Dando continuidade ao estudo de jurimetria realizado junto à 4ª Vara Empresaria da Comarca da Capital do Rio de Janeiro, repete-se a pesquisa na 3ª Vara, da mesma Comarca.

A pesquisa foi realizada em processos protocolados nos anos entre 2014 a 2018, contabilizando 09 processos ativos.

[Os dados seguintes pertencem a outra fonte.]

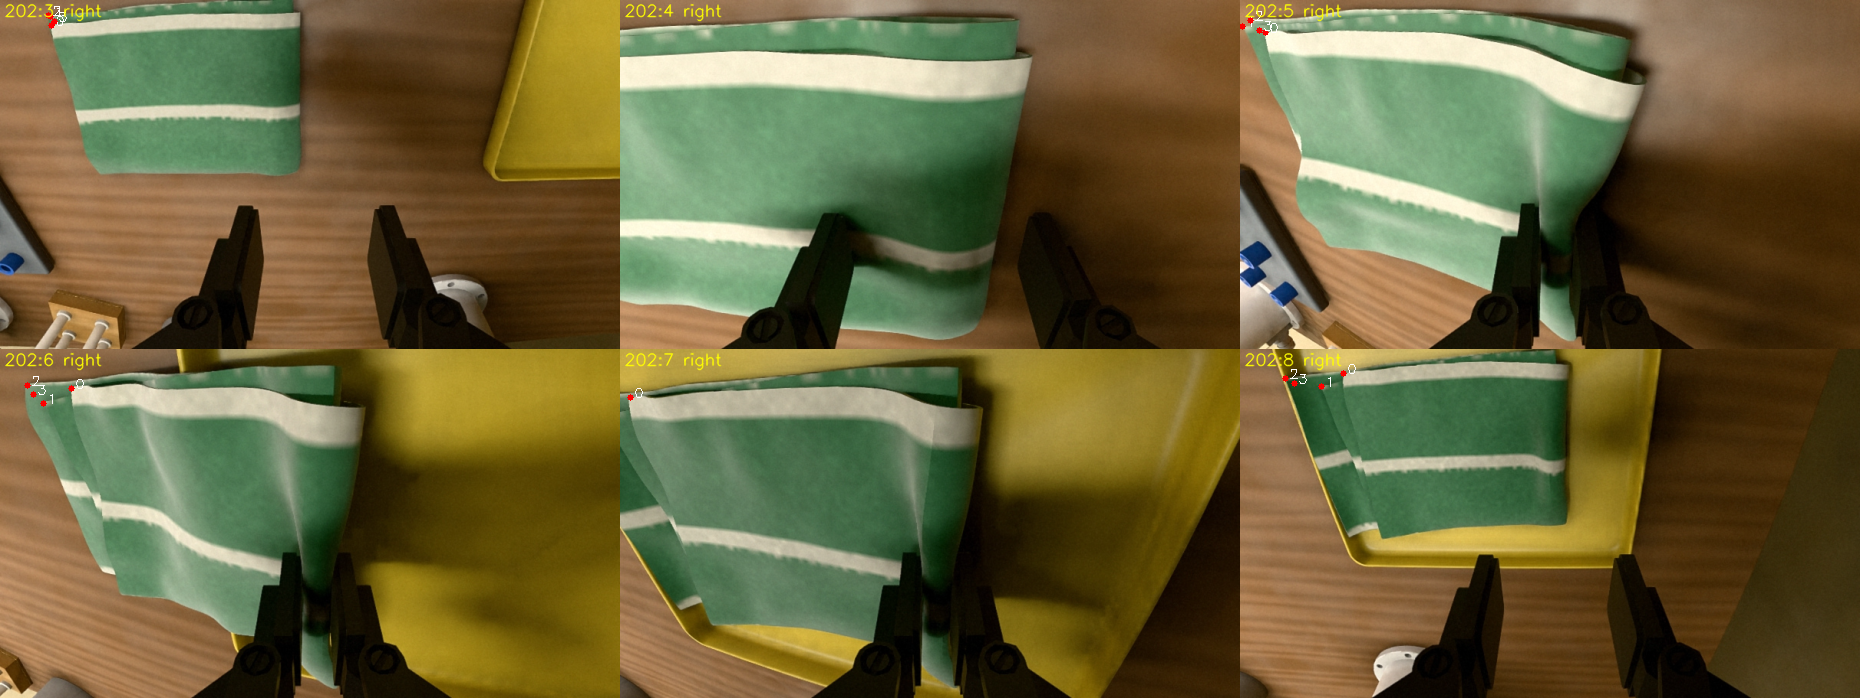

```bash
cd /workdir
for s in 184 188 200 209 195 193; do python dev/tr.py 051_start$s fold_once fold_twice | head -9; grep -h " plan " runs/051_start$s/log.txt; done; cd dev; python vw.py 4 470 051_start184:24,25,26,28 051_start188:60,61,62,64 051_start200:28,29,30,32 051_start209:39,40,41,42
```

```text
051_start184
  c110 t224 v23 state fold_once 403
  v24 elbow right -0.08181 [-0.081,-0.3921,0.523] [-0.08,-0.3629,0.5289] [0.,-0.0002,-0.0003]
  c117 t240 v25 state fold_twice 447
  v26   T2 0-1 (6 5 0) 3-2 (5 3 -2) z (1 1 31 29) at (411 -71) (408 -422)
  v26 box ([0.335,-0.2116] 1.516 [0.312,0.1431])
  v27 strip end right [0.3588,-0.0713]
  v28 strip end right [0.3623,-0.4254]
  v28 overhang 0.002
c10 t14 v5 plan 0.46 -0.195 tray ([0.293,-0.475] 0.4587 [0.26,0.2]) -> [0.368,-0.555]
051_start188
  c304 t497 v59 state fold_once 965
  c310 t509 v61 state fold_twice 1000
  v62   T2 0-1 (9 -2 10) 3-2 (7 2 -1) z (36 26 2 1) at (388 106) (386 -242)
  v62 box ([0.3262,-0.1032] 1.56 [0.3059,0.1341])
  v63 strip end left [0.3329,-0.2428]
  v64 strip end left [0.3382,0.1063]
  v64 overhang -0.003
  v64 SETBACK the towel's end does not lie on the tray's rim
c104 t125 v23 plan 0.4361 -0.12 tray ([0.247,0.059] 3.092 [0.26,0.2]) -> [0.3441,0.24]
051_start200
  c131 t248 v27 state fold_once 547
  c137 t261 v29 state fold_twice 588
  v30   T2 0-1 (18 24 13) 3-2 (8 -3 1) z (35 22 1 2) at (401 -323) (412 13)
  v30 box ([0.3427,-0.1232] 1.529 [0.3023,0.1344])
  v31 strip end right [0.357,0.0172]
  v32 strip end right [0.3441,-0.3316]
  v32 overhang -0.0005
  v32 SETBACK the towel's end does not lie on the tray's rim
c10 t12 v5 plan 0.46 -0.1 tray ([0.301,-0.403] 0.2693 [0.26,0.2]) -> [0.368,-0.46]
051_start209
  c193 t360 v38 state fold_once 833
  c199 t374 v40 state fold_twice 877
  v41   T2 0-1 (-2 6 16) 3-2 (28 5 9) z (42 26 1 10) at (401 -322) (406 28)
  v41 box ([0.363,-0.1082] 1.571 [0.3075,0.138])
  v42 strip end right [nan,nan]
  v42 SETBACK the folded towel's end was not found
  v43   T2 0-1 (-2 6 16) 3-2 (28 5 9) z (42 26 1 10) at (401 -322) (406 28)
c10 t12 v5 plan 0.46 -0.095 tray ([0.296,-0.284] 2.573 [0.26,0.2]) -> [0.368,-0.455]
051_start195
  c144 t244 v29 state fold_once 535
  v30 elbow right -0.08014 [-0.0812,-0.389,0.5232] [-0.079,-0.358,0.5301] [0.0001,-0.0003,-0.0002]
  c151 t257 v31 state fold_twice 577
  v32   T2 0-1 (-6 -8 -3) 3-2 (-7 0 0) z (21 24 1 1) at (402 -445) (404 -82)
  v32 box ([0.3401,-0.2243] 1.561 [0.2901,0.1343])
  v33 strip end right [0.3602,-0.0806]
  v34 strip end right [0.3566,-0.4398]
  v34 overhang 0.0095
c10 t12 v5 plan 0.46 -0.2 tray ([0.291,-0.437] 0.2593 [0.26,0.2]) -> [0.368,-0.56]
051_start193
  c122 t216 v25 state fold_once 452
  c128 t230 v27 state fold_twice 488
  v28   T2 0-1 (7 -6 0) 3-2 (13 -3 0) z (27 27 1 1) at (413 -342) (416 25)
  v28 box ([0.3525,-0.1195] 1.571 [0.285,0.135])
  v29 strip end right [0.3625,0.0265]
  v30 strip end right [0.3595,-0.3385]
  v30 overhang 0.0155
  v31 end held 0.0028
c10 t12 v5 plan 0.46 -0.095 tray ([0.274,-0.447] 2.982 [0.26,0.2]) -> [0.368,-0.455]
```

Dentre esses, o processo nº 0094224-92.2018.8.19.0001 ainda não teve a publicação do edital de convocação da AGC (previsto no artigo 36 da Lei nº 11.101 de 2005) e, consequentemente, não ocorreu à votação da assembleia.

O processo nº 0434093-57.2016.8.19.0001 também não houve a publicação do edital de convocação da assembleia geral de credores tendo em vista a existência de julgamento de embargos de declaração.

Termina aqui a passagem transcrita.